By taking the natural logarithm of both sides of the equation, the exponential relationship is converted into a linear one: \(\ln(p) = \ln(c) + n\ln(v)\). This transformation simplifies the complexity and makes it easier to apply linear regression methods. It converts a problem of multiplicative scales into one that is additive, allowing the use of simple straight-line analysis techniques.
Logarithmic transformation not only makes data fitting more manageable but also stabilizes variance, which can improve the precision of the estimated parameters. This approach is particularly useful when the range of data is broad, or when data points are not equally distributed. Overall, it enables us to derive clearer insights from experimental data and verify hypothetical models like the power-law form in gas behaviors.
Experimental Verification
Experimental verification involves using collected data to test and validate theoretical models. In this gas law problem, our goal is to check whether the form \(p = c v^n\) accurately describes the relationship between pressure and volume of the gas.
Steps to verify include:
  • Transforming the data using logarithmic functions to convert the equation into a form suitable for linear analysis: \(\ln(p) = \ln(c) + n\ln(v)\).

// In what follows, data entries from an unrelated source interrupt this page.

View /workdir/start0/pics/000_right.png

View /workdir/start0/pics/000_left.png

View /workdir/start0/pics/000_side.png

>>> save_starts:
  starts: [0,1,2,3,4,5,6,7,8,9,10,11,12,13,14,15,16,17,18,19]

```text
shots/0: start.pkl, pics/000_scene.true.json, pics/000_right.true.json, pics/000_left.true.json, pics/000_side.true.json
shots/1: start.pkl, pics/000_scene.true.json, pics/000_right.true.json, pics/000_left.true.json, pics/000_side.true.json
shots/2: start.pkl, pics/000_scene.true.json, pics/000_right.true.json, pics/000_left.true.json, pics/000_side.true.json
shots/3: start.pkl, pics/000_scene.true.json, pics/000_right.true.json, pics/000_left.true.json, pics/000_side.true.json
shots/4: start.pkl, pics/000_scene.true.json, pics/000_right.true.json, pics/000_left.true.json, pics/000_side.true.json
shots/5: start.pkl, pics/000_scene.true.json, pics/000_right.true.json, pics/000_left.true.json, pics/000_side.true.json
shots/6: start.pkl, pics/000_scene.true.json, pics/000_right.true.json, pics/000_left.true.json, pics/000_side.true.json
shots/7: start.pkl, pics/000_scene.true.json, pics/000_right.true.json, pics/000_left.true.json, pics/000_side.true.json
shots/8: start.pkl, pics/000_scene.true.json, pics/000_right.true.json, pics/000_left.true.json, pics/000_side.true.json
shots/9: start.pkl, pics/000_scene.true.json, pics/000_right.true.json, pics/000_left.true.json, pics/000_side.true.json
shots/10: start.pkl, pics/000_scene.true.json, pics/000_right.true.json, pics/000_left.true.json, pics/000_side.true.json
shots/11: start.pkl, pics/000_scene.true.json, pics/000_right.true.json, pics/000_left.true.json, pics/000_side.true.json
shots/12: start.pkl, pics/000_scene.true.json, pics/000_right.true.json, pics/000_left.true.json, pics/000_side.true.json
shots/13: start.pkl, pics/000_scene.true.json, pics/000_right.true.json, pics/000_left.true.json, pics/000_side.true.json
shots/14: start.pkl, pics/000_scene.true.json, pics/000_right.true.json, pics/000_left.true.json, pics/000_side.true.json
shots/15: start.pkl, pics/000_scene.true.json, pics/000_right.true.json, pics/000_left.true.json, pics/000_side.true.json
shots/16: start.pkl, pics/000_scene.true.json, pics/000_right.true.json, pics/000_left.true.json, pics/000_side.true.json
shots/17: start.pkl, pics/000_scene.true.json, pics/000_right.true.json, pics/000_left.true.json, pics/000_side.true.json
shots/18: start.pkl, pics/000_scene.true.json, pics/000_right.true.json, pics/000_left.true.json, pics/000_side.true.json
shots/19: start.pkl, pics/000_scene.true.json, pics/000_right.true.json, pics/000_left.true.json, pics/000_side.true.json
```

  • Applying linear regression techniques to determine the slope \(n\) and intercept \(\ln(c)\) of the line formed by plotting \(\ln(p)\) versus \(\ln(v)\).
  • Solving for \(c\) by exponentiating the intercept value.
  • Using the derived constants \(c\) and \(n\) to calculate pressure values and compare them with the experimental measurements.
Experimentally verifying a theoretical relationship like this reassures its validity and provides insight into potential discrepancies. If the calculated pressures closely match the experimental values, it indicates that the model is robust. Any significant differences might suggest experimental errors or the need to refine the model further.